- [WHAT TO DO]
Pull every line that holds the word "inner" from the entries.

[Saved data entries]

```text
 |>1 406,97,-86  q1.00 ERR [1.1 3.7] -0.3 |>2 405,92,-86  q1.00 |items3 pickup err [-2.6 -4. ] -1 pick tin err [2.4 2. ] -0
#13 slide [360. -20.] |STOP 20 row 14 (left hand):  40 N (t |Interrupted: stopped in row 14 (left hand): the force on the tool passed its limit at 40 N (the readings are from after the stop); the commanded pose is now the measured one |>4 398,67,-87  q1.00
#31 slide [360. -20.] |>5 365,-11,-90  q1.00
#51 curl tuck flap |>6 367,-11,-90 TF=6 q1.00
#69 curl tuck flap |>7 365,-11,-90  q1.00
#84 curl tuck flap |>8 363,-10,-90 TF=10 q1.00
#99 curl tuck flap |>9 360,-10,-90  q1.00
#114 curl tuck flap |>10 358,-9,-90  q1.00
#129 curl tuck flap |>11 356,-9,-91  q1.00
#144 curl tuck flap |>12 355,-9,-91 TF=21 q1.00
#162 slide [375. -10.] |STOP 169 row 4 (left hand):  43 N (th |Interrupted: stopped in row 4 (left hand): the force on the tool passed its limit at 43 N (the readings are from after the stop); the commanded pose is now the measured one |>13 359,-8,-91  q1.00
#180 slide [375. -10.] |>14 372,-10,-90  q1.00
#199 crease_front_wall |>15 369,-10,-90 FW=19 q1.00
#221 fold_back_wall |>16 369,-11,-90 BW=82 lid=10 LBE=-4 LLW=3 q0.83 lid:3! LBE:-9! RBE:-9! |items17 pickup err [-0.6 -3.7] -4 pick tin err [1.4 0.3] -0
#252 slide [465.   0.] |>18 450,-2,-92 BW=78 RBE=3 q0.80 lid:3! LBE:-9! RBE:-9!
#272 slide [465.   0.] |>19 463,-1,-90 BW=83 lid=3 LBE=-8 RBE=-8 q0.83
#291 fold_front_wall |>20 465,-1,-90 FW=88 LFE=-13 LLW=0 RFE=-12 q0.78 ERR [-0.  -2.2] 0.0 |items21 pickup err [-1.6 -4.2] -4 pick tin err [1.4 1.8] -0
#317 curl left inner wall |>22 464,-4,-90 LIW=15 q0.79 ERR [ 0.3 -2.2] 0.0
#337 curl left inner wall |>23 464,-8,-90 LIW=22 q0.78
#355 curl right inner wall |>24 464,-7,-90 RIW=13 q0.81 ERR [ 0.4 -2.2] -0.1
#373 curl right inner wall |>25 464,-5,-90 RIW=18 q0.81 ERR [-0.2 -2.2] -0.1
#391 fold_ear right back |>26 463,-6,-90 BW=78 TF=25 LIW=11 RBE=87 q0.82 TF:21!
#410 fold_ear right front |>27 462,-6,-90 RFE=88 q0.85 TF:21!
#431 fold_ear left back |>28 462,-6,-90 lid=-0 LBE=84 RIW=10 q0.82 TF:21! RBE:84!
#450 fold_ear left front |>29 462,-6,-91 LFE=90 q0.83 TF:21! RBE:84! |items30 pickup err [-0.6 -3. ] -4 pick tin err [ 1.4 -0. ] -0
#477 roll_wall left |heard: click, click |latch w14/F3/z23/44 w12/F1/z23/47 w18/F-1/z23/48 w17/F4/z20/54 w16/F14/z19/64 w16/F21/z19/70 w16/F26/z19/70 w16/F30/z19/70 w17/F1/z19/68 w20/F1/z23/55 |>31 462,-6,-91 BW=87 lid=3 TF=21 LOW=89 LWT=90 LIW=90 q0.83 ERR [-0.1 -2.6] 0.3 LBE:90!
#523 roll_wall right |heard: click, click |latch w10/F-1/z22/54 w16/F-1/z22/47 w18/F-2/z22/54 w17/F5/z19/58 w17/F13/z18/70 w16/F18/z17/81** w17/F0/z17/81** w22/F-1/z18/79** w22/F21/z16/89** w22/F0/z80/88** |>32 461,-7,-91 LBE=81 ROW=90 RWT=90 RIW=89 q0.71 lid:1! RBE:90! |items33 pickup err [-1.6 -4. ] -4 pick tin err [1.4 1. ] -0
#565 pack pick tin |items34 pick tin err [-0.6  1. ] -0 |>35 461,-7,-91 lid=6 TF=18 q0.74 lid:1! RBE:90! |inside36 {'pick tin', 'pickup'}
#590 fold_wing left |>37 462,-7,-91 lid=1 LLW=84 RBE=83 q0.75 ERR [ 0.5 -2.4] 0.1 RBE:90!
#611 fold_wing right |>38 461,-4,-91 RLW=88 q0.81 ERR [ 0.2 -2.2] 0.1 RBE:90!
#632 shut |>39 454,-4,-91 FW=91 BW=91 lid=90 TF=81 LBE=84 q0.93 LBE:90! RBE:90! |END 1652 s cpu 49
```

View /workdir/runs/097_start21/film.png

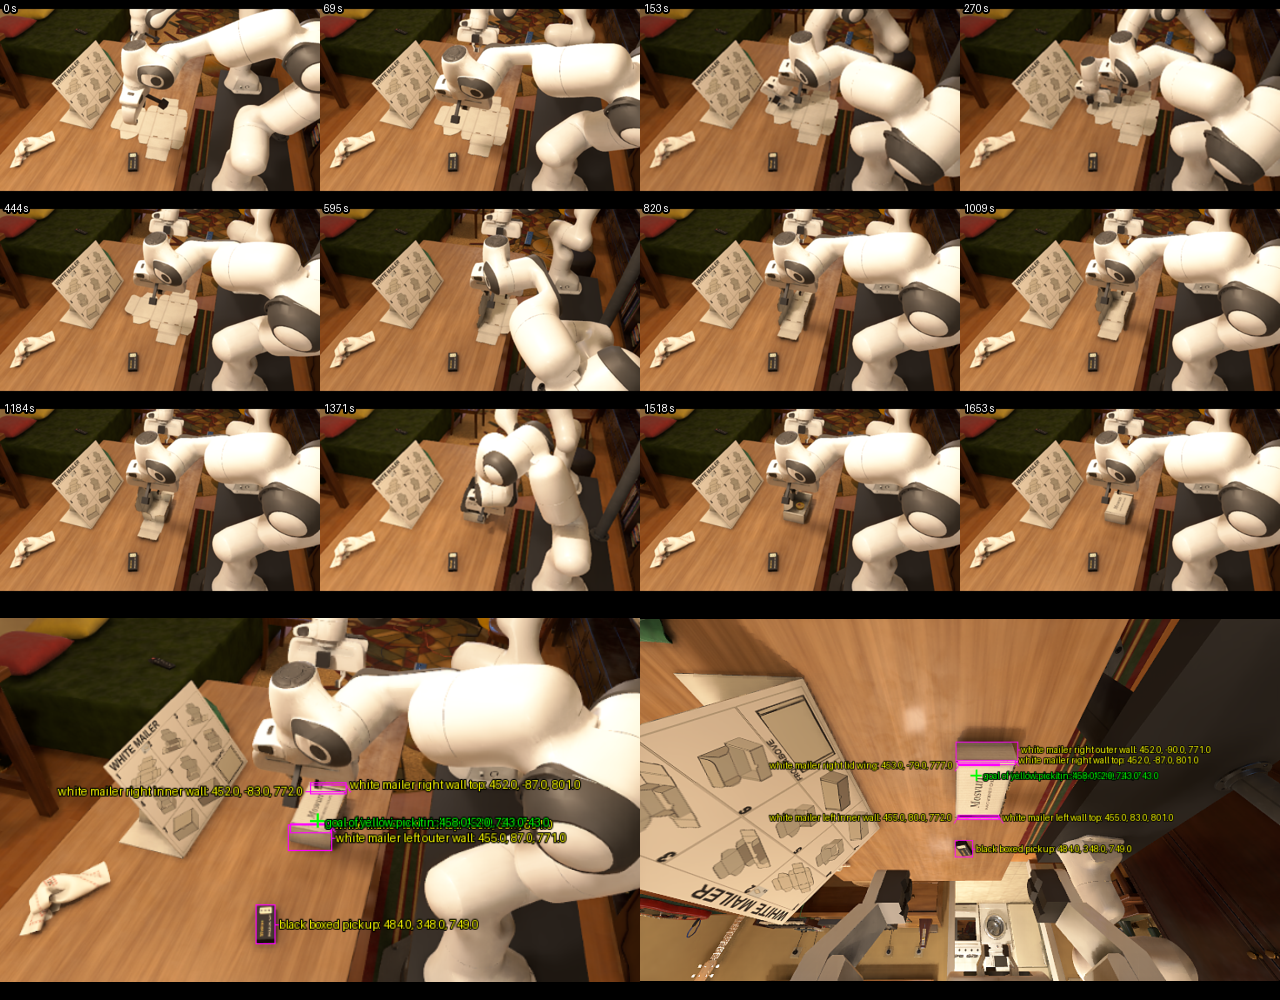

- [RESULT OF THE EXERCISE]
#317 curl left inner wall |>22 464,-4,-90 LIW=15 q0.79 ERR [ 0.3 -2.2] 0.0
#337 curl left inner wall |>23 464,-8,-90 LIW=22 q0.78
#355 curl right inner wall |>24 464,-7,-90 RIW=13 q0.81 ERR [ 0.4 -2.2] -0.1
#373 curl right inner wall |>25 464,-5,-90 RIW=18 q0.81 ERR [-0.2 -2.2] -0.1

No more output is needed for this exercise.